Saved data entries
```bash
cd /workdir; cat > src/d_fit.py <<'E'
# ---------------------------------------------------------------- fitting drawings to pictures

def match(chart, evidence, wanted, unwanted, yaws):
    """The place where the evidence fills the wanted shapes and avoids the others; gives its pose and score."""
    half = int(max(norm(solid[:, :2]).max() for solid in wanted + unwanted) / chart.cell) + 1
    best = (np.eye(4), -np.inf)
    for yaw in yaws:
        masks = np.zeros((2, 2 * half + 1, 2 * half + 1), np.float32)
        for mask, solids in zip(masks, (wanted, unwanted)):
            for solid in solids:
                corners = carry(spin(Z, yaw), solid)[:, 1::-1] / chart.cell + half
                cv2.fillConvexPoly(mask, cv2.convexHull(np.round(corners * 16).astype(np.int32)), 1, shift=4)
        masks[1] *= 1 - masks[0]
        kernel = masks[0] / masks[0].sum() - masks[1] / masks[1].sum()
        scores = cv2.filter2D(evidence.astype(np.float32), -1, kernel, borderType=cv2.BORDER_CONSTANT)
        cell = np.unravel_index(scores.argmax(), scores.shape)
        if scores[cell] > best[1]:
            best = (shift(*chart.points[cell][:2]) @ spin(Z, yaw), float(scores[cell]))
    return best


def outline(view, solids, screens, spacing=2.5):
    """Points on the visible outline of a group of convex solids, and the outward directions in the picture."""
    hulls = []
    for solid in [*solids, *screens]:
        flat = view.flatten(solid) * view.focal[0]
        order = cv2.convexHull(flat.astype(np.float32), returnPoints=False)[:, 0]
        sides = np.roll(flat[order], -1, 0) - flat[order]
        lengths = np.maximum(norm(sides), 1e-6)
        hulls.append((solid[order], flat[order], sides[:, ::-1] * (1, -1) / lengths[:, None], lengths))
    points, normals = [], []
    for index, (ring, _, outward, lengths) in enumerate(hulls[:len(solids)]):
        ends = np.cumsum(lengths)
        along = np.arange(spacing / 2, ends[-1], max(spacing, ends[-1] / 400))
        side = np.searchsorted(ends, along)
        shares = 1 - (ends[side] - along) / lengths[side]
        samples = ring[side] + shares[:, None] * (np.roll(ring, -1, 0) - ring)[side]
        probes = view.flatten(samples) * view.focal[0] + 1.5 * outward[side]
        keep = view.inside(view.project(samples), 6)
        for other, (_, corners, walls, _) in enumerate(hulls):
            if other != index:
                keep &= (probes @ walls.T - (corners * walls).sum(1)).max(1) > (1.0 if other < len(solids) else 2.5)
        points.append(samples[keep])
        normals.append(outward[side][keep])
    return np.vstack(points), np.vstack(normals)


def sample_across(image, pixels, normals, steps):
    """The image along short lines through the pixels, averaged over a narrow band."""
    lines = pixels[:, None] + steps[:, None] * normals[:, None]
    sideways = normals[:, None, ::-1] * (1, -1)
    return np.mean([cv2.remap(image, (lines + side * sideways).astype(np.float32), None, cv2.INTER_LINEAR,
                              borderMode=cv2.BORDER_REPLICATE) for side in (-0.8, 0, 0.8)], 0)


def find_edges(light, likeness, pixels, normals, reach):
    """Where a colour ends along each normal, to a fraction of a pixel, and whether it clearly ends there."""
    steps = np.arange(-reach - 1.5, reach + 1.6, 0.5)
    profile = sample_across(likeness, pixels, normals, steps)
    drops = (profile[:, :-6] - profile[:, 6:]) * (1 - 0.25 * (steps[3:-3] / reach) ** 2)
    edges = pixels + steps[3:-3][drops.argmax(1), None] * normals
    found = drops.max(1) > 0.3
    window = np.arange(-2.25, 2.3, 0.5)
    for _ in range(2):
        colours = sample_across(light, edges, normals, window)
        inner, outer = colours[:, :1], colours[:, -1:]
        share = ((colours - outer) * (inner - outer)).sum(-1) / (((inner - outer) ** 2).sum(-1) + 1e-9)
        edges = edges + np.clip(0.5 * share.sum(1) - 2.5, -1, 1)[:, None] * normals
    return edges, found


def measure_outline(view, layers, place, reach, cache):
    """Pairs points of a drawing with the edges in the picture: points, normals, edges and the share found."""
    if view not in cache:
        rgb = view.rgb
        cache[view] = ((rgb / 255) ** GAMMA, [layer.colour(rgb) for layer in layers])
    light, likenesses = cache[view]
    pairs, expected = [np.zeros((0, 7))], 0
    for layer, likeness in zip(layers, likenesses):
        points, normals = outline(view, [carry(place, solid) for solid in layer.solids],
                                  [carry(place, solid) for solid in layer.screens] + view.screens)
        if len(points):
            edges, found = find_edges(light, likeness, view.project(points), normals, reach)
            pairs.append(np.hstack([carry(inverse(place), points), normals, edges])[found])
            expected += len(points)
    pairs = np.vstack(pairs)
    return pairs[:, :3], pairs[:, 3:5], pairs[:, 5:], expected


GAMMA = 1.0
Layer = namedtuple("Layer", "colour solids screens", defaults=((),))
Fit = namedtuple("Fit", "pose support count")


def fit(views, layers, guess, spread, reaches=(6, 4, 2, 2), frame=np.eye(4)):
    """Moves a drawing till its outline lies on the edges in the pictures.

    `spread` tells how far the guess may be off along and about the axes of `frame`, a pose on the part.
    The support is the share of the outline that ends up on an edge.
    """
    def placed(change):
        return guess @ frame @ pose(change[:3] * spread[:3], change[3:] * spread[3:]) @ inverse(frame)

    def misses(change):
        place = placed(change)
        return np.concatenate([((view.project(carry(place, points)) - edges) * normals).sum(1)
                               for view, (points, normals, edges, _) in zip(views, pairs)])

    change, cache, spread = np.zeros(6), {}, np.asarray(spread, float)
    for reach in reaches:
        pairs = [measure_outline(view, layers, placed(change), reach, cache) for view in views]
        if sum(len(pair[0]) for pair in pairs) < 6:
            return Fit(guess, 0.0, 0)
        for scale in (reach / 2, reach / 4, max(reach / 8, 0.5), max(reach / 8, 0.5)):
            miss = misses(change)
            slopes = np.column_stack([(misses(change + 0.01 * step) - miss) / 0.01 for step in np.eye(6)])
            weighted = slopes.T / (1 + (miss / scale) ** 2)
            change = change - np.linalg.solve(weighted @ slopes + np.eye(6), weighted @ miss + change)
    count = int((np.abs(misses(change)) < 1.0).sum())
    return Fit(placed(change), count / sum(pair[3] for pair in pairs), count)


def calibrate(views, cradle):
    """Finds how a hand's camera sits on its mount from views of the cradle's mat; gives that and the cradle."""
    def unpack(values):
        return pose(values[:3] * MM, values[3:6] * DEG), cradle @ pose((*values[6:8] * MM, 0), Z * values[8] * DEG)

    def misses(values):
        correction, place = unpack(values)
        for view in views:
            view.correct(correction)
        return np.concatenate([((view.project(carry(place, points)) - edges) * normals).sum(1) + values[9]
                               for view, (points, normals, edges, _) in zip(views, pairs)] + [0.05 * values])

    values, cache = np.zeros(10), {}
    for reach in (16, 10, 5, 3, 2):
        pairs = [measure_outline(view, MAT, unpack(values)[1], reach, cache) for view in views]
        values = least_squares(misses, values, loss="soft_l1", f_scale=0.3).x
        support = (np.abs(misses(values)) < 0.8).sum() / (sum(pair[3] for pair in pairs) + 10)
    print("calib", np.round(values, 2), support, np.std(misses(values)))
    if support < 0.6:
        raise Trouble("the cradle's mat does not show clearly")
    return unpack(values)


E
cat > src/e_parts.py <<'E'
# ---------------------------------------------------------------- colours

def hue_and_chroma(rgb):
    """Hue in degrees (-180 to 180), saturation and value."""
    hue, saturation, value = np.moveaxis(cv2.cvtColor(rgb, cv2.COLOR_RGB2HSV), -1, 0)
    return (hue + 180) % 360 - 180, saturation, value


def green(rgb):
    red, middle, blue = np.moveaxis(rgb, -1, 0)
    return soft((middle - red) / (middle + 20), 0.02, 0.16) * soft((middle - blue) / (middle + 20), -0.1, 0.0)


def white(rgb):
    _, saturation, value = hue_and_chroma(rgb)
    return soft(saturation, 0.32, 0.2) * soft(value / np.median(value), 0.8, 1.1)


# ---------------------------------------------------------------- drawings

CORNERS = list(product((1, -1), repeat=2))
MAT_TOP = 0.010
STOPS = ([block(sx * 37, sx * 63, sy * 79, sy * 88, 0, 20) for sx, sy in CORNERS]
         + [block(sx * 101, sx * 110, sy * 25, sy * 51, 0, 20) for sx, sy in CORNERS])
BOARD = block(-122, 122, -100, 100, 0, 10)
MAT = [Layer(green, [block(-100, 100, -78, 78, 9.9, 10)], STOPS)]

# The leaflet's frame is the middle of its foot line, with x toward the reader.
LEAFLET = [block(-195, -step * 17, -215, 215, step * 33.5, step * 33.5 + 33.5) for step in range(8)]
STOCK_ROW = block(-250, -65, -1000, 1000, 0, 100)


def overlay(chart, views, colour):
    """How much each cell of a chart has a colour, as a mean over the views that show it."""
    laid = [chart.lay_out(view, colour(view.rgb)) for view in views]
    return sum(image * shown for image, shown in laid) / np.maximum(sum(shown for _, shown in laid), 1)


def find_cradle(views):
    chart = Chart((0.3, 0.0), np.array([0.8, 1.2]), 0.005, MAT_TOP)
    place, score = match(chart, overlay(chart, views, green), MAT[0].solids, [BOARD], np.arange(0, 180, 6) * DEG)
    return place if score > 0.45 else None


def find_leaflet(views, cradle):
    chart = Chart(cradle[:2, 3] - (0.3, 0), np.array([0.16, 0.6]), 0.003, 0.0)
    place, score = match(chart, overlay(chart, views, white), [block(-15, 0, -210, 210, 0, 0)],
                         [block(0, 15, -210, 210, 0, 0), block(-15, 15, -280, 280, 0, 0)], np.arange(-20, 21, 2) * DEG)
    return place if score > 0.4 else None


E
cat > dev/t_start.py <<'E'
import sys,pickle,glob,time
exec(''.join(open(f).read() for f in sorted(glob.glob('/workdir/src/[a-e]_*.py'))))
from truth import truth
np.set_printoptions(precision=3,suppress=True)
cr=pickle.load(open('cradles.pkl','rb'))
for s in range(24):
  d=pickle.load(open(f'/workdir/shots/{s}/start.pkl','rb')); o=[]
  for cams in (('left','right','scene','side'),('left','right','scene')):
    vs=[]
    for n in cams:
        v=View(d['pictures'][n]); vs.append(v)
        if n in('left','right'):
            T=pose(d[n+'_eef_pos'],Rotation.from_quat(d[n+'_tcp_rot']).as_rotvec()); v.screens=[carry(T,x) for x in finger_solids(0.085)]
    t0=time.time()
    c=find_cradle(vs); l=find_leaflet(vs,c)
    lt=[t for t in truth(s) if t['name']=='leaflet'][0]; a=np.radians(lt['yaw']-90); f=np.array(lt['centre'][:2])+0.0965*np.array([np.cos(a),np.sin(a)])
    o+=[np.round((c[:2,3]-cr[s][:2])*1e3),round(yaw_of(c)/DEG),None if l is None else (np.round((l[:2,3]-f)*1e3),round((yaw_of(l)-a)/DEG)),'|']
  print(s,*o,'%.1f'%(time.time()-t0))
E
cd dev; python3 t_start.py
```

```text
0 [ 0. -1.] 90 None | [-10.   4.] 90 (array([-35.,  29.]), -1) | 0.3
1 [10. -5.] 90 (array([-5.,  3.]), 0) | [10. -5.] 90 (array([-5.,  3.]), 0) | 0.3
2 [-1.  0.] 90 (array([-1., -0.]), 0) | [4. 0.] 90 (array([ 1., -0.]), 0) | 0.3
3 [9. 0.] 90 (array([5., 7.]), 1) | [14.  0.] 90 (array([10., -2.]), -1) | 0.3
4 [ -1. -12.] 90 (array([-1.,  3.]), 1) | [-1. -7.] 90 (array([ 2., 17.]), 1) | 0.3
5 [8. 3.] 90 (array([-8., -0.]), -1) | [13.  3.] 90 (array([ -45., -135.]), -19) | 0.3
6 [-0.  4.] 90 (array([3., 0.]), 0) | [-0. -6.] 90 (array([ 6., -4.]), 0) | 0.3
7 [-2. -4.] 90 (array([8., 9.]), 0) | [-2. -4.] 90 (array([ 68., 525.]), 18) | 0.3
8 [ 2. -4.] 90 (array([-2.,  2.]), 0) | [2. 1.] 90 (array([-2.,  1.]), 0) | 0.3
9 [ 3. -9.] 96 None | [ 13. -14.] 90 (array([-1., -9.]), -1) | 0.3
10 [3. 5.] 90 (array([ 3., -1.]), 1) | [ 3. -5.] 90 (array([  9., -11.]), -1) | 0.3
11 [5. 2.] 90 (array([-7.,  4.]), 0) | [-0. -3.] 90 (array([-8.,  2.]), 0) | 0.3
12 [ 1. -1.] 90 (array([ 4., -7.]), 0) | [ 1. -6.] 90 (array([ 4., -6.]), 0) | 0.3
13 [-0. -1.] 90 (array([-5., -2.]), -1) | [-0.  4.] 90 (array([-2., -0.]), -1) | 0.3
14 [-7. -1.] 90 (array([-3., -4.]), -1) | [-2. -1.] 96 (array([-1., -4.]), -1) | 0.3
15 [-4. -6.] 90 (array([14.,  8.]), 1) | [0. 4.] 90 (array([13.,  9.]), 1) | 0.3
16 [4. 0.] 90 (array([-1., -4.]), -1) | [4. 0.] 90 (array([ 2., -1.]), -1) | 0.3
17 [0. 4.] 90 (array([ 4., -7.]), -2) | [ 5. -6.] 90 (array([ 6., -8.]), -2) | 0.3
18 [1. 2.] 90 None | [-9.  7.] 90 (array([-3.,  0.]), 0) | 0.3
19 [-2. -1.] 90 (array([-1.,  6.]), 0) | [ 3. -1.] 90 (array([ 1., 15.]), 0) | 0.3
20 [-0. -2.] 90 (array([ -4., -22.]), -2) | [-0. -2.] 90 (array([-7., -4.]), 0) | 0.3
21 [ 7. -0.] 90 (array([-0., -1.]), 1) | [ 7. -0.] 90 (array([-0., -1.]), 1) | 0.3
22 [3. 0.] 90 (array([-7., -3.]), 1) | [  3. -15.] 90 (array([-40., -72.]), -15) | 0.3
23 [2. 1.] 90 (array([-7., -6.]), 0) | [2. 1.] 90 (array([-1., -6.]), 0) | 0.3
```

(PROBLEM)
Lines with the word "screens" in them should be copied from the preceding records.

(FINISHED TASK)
def outline(view, solids, screens, spacing=2.5):
    for solid in [*solids, *screens]:
                                  [carry(place, solid) for solid in layer.screens] + view.screens)
Layer = namedtuple("Layer", "colour solids screens", defaults=((),))
            T=pose(d[n+'_eef_pos'],Rotation.from_quat(d[n+'_tcp_rot']).as_rotvec()); v.screens=[carry(T,x) for x in finger_solids(0.085)]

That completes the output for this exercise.